What is the effect of rain attenuation on a millimeter wave link at 60 GHz versus 28 GHz?
Rain Attenuation
Rain attenuation follows the ITU-R P.838 model: specific attenuation γR = k × R^α (dB/km), where R is the rain rate in mm/hr, and k and α are frequency-dependent coefficients. At 28 GHz: k ≈ 0.124, α ≈ 1.06. At 60 GHz: k ≈ 0.49, α ≈ 0.87. The attenuation is roughly proportional to the rain rate raised to a power slightly less than 1.
| Parameter | Free Space | Urban | Indoor |
|---|---|---|---|
| Path Loss Model | Friis (1/r²) | Okumura-Hata | IEEE 802.11 |
| Fading Margin | 0 dB | 10-30 dB | 5-15 dB |
| Multipath | None | Severe | Moderate-severe |
| Typical Range | Line of sight | 1-30 km | 10-100 m |
| Shadow Fading (σ) | 0 dB | 6-12 dB | 3-8 dB |
Frequently Asked Questions
How does this differ from Ka-band satellite?
Ka-band satellite links traverse the full rain column (rain heights of 2-5 km depending on latitude). The total rain attenuation on a slant path can be 10-30 dB in heavy rain at Ka-band. This is why Ka-band satellite systems use adaptive coding and modulation (ACM) to trade data rate for reliability during rain events.
Does snow cause attenuation?
Dry snow causes minimal attenuation at mmWave (< 1 dB/km). Wet snow and sleet cause moderate attenuation (5-10 dB/km at 60 GHz in heavy conditions).

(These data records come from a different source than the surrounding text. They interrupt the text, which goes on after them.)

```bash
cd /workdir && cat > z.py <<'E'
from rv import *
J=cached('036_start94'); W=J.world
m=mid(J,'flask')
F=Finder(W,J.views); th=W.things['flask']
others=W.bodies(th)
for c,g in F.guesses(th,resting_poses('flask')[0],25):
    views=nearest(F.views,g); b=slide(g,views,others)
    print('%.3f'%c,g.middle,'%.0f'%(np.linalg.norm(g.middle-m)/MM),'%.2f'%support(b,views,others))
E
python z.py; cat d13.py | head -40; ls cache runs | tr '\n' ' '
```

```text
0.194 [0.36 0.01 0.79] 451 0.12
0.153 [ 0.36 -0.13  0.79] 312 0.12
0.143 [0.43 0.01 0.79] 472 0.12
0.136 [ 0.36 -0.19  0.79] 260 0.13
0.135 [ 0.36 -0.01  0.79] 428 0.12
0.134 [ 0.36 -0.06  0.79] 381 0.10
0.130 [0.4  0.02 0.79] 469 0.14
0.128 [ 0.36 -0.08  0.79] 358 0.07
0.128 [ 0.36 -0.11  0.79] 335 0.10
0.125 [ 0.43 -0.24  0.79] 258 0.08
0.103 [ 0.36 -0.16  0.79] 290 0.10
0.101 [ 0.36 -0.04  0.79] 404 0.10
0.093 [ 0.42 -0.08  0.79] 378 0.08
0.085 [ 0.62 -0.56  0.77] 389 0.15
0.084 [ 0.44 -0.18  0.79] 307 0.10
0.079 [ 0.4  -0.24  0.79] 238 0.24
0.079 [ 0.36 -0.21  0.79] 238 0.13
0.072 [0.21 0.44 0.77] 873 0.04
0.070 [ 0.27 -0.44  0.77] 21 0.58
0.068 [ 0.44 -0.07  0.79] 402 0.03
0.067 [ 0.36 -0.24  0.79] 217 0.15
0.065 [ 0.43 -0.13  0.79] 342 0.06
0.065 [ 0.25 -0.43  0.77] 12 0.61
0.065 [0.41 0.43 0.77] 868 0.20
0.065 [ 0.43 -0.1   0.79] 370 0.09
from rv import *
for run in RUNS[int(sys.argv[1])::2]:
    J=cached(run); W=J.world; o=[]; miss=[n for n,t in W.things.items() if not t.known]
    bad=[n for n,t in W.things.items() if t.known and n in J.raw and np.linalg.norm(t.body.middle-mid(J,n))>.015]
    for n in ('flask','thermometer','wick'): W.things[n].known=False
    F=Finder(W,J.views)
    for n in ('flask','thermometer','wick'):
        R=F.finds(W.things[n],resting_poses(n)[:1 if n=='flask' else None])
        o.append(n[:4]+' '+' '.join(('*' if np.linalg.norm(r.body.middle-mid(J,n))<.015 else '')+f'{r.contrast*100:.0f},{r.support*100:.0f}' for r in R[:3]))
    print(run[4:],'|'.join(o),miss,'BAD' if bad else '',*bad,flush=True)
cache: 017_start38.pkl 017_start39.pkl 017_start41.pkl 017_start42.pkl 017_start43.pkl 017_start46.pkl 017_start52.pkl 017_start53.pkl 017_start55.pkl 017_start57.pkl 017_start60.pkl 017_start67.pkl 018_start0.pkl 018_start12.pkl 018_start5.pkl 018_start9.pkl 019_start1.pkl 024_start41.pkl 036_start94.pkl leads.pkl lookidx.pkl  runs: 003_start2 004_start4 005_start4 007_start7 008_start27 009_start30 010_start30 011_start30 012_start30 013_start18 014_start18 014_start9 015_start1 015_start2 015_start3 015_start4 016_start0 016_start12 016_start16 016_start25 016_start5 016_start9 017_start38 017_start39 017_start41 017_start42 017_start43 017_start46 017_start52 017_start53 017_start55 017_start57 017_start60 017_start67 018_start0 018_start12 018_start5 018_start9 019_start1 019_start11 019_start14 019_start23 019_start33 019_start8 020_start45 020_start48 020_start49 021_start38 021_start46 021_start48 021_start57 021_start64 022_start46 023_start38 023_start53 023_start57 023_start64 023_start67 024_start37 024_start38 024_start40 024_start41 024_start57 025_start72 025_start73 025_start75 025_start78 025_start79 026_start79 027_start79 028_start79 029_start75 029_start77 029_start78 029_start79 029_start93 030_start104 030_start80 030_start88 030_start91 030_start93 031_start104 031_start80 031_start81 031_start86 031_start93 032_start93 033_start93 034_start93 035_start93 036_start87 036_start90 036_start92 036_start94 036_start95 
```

Hail causes attenuation comparable to rain of the same equivalent liquid water content.
How do I design for rain?
Include a rain fade margin in the link budget: calculate the specific attenuation at the rain rate exceeded for the desired availability percentage, multiply by the path length (with a path reduction factor for links > 1 km), and add this to the clear-sky path loss. The fade margin determines the excess EIRP or receiver sensitivity needed.